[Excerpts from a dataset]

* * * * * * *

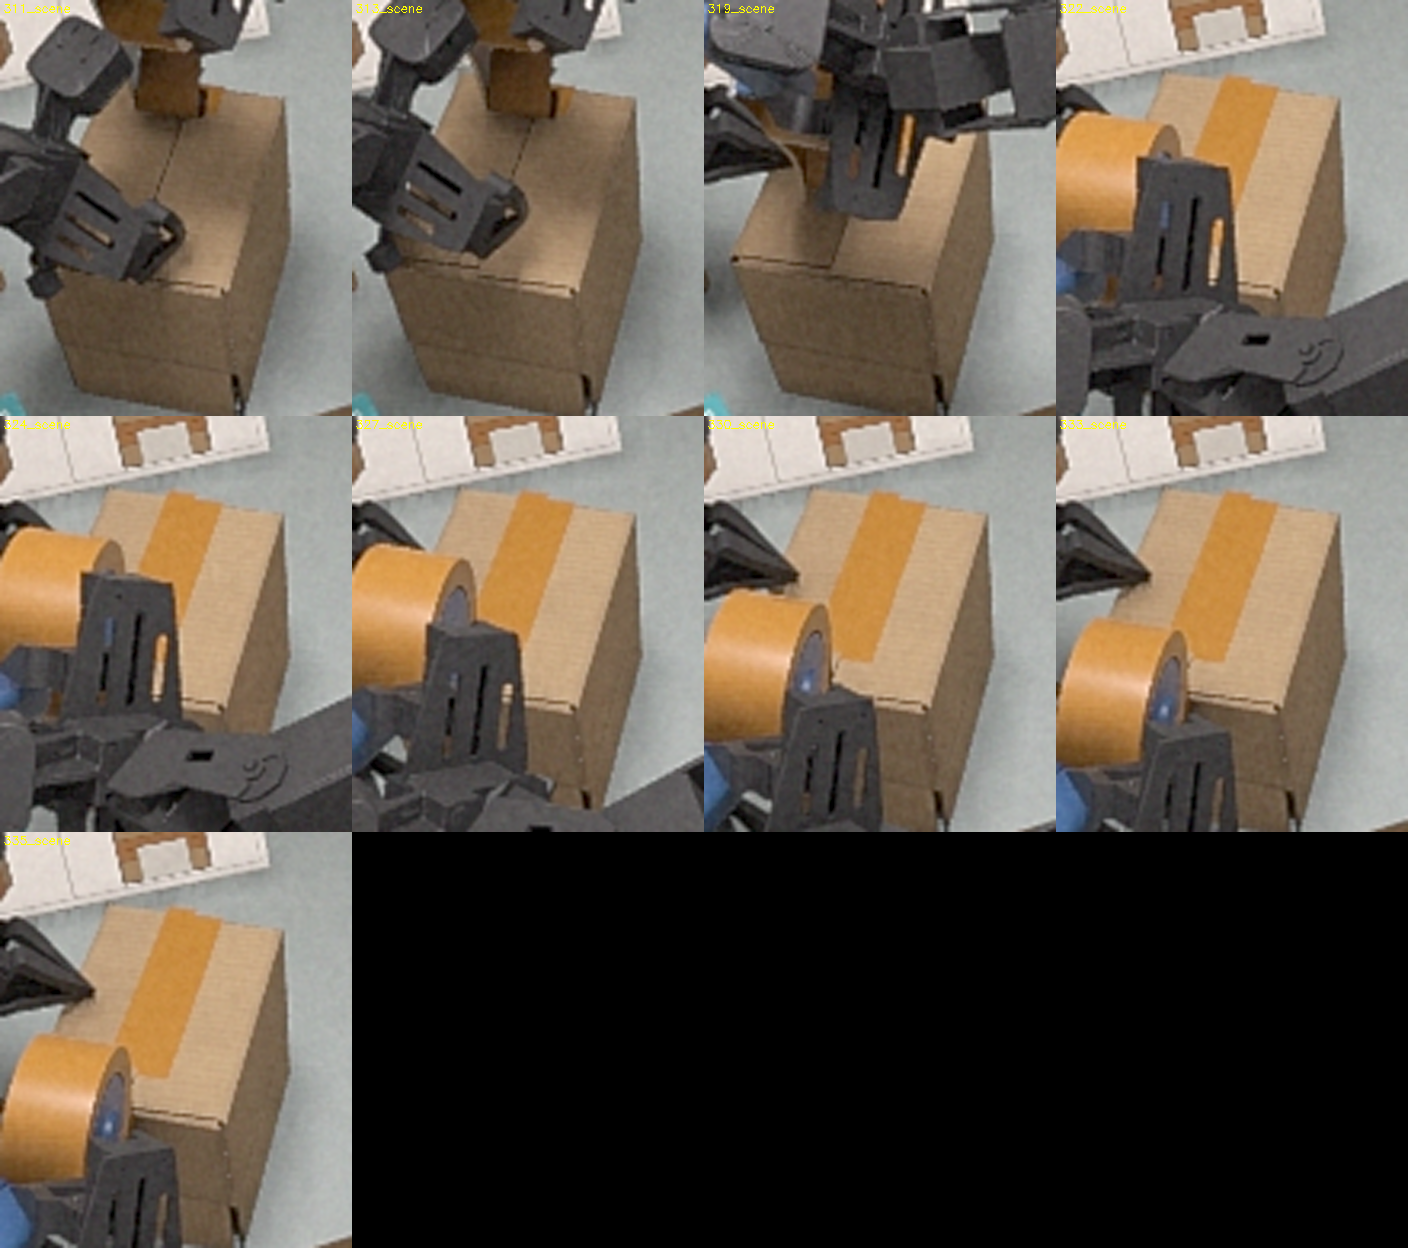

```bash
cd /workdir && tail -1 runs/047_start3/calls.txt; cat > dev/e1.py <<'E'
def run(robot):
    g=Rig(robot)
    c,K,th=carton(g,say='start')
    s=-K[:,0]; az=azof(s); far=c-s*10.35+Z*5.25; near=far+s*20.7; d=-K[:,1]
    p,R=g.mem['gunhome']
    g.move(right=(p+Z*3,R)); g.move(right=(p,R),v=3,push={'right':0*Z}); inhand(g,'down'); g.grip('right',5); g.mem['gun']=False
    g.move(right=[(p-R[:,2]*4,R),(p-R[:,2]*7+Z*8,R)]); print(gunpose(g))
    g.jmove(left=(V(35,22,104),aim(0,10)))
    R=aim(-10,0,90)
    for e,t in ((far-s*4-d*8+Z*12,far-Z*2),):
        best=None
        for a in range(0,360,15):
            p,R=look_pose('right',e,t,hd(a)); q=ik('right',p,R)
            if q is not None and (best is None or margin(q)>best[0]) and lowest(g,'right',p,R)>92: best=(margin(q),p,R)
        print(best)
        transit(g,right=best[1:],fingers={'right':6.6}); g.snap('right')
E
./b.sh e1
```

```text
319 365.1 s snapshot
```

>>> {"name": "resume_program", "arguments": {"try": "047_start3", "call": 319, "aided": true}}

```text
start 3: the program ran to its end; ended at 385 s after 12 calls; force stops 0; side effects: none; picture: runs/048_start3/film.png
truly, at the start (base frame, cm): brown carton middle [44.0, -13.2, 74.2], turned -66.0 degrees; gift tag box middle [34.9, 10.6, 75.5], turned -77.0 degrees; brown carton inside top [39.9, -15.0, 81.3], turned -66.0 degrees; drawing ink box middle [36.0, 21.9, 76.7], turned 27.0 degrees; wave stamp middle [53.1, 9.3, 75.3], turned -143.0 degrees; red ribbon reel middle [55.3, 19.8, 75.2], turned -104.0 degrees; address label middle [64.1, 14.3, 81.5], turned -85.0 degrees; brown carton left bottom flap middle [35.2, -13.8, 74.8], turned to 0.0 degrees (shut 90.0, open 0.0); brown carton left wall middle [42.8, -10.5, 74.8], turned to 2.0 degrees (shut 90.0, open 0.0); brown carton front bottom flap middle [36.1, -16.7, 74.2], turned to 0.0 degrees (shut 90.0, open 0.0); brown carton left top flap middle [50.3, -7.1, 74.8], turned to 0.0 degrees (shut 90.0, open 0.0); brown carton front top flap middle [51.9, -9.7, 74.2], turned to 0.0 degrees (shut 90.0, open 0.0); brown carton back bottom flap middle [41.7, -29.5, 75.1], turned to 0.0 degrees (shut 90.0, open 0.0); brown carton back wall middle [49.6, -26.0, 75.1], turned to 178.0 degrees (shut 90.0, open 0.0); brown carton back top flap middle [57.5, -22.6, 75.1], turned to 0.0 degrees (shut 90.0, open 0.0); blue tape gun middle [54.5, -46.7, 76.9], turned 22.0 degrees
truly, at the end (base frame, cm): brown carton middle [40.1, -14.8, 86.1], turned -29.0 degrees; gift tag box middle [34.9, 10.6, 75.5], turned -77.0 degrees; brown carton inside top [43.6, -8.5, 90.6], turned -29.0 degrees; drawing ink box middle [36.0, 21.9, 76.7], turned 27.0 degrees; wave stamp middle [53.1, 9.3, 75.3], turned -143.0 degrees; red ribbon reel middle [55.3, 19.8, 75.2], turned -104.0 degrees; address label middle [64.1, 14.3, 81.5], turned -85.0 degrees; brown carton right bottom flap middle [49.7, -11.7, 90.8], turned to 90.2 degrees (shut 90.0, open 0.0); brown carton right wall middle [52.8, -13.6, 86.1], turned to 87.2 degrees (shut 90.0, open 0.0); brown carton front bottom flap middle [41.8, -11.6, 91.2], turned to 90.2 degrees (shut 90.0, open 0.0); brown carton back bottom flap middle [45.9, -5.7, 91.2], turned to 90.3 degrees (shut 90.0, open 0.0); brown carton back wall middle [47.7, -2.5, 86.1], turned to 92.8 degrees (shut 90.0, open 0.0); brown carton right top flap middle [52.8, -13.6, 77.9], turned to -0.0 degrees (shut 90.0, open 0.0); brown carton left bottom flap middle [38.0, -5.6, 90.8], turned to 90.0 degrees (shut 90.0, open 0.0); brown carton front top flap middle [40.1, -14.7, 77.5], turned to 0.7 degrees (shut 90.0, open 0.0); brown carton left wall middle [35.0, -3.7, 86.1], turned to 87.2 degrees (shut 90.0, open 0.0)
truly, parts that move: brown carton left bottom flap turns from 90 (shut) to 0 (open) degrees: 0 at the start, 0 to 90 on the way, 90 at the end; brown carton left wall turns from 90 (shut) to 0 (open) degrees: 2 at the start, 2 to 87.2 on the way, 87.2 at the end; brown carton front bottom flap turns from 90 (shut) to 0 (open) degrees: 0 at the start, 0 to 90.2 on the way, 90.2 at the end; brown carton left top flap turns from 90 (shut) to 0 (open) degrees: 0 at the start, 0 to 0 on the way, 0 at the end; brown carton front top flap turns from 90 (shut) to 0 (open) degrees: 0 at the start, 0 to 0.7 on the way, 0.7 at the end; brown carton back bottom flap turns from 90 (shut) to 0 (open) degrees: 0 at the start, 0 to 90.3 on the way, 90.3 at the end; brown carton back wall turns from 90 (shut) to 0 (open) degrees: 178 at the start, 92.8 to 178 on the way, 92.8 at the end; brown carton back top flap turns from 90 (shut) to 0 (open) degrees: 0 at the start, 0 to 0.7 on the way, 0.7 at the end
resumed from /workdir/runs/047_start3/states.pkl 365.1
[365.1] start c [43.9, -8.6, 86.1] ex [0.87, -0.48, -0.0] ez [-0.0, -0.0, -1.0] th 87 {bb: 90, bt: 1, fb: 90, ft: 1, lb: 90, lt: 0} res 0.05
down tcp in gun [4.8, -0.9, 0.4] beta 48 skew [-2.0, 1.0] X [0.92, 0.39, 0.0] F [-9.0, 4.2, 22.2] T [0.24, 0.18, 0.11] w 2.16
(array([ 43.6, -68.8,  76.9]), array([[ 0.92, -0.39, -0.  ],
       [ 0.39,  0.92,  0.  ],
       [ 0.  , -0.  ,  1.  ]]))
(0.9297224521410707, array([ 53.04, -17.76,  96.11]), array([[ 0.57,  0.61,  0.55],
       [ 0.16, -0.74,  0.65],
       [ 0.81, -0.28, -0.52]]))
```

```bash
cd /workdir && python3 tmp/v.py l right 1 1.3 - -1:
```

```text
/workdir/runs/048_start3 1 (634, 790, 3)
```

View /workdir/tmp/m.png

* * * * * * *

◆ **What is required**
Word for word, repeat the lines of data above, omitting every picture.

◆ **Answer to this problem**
```bash
cd /workdir && tail -1 runs/047_start3/calls.txt; cat > dev/e1.py <<'E'
def run(robot):
    g=Rig(robot)
    c,K,th=carton(g,say='start')
    s=-K[:,0]; az=azof(s); far=c-s*10.35+Z*5.25; near=far+s*20.7; d=-K[:,1]
    p,R=g.mem['gunhome']
    g.move(right=(p+Z*3,R)); g.move(right=(p,R),v=3,push={'right':0*Z}); inhand(g,'down'); g.grip('right',5); g.mem['gun']=False
    g.move(right=[(p-R[:,2]*4,R),(p-R[:,2]*7+Z*8,R)]); print(gunpose(g))
    g.jmove(left=(V(35,22,104),aim(0,10)))
    R=aim(-10,0,90)
    for e,t in ((far-s*4-d*8+Z*12,far-Z*2),):
        best=None
        for a in range(0,360,15):
            p,R=look_pose('right',e,t,hd(a)); q=ik('right',p,R)
            if q is not None and (best is None or margin(q)>best[0]) and lowest(g,'right',p,R)>92: best=(margin(q),p,R)
        print(best)
        transit(g,right=best[1:],fingers={'right':6.6}); g.snap('right')
E
./b.sh e1
```

```text
319 365.1 s snapshot
```

>>> {"name": "resume_program", "arguments": {"try": "047_start3", "call": 319, "aided": true}}

```text
start 3: the program ran to its end; ended at 385 s after 12 calls; force stops 0; side effects: none; picture: runs/048_start3/film.png
truly, at the start (base frame, cm): brown carton middle [44.0, -13.2, 74.2], turned -66.0 degrees; gift tag box middle [34.9, 10.6, 75.5], turned -77.0 degrees; brown carton inside top [39.9, -15.0, 81.3], turned -66.0 degrees; drawing ink box middle [36.0, 21.9, 76.7], turned 27.0 degrees; wave stamp middle [53.1, 9.3, 75.3], turned -143.0 degrees; red ribbon reel middle [55.3, 19.8, 75.2], turned -104.0 degrees; address label middle [64.1, 14.3, 81.5], turned -85.0 degrees; brown carton left bottom flap middle [35.2, -13.8, 74.8], turned to 0.0 degrees (shut 90.0, open 0.0); brown carton left wall middle [42.8, -10.5, 74.8], turned to 2.0 degrees (shut 90.0, open 0.0); brown carton front bottom flap middle [36.1, -16.7, 74.2], turned to 0.0 degrees (shut 90.0, open 0.0); brown carton left top flap middle [50.3, -7.1, 74.8], turned to 0.0 degrees (shut 90.0, open 0.0); brown carton front top flap middle [51.9, -9.7, 74.2], turned to 0.0 degrees (shut 90.0, open 0.0); brown carton back bottom flap middle [41.7, -29.5, 75.1], turned to 0.0 degrees (shut 90.0, open 0.0); brown carton back wall middle [49.6, -26.0, 75.1], turned to 178.0 degrees (shut 90.0, open 0.0); brown carton back top flap middle [57.5, -22.6, 75.1], turned to 0.0 degrees (shut 90.0, open 0.0); blue tape gun middle [54.5, -46.7, 76.9], turned 22.0 degrees
truly, at the end (base frame, cm): brown carton middle [40.1, -14.8, 86.1], turned -29.0 degrees; gift tag box middle [34.9, 10.6, 75.5], turned -77.0 degrees; brown carton inside top [43.6, -8.5, 90.6], turned -29.0 degrees; drawing ink box middle [36.0, 21.9, 76.7], turned 27.0 degrees; wave stamp middle [53.1, 9.3, 75.3], turned -143.0 degrees; red ribbon reel middle [55.3, 19.8, 75.2], turned -104.0 degrees; address label middle [64.1, 14.3, 81.5], turned -85.0 degrees; brown carton right bottom flap middle [49.7, -11.7, 90.8], turned to 90.2 degrees (shut 90.0, open 0.0); brown carton right wall middle [52.8, -13.6, 86.1], turned to 87.2 degrees (shut 90.0, open 0.0); brown carton front bottom flap middle [41.8, -11.6, 91.2], turned to 90.2 degrees (shut 90.0, open 0.0); brown carton back bottom flap middle [45.9, -5.7, 91.2], turned to 90.3 degrees (shut 90.0, open 0.0); brown carton back wall middle [47.7, -2.5, 86.1], turned to 92.8 degrees (shut 90.0, open 0.0); brown carton right top flap middle [52.8, -13.6, 77.9], turned to -0.0 degrees (shut 90.0, open 0.0); brown carton left bottom flap middle [38.0, -5.6, 90.8], turned to 90.0 degrees (shut 90.0, open 0.0); brown carton front top flap middle [40.1, -14.7, 77.5], turned to 0.7 degrees (shut 90.0, open 0.0); brown carton left wall middle [35.0, -3.7, 86.1], turned to 87.2 degrees (shut 90.0, open 0.0)
truly, parts that move: brown carton left bottom flap turns from 90 (shut) to 0 (open) degrees: 0 at the start, 0 to 90 on the way, 90 at the end; brown carton left wall turns from 90 (shut) to 0 (open) degrees: 2 at the start, 2 to 87.2 on the way, 87.2 at the end; brown carton front bottom flap turns from 90 (shut) to 0 (open) degrees: 0 at the start, 0 to 90.2 on the way, 90.2 at the end; brown carton left top flap turns from 90 (shut) to 0 (open) degrees: 0 at the start, 0 to 0 on the way, 0 at the end; brown carton front top flap turns from 90 (shut) to 0 (open) degrees: 0 at the start, 0 to 0.7 on the way, 0.7 at the end; brown carton back bottom flap turns from 90 (shut) to 0 (open) degrees: 0 at the start, 0 to 90.3 on the way, 90.3 at the end; brown carton back wall turns from 90 (shut) to 0 (open) degrees: 178 at the start, 92.8 to 178 on the way, 92.8 at the end; brown carton back top flap turns from 90 (shut) to 0 (open) degrees: 0 at the start, 0 to 0.7 on the way, 0.7 at the end
resumed from /workdir/runs/047_start3/states.pkl 365.1
[365.1] start c [43.9, -8.6, 86.1] ex [0.87, -0.48, -0.0] ez [-0.0, -0.0, -1.0] th 87 {bb: 90, bt: 1, fb: 90, ft: 1, lb: 90, lt: 0} res 0.05
down tcp in gun [4.8, -0.9, 0.4] beta 48 skew [-2.0, 1.0] X [0.92, 0.39, 0.0] F [-9.0, 4.2, 22.2] T [0.24, 0.18, 0.11] w 2.16
(array([ 43.6, -68.8,  76.9]), array([[ 0.92, -0.39, -0.  ],
       [ 0.39,  0.92,  0.  ],
       [ 0.  , -0.  ,  1.  ]]))
(0.9297224521410707, array([ 53.04, -17.76,  96.11]), array([[ 0.57,  0.61,  0.55],
       [ 0.16, -0.74,  0.65],
       [ 0.81, -0.28, -0.52]]))
```

```bash
cd /workdir && python3 tmp/v.py l right 1 1.3 - -1:
```

```text
/workdir/runs/048_start3 1 (634, 790, 3)
```

View /workdir/tmp/m.png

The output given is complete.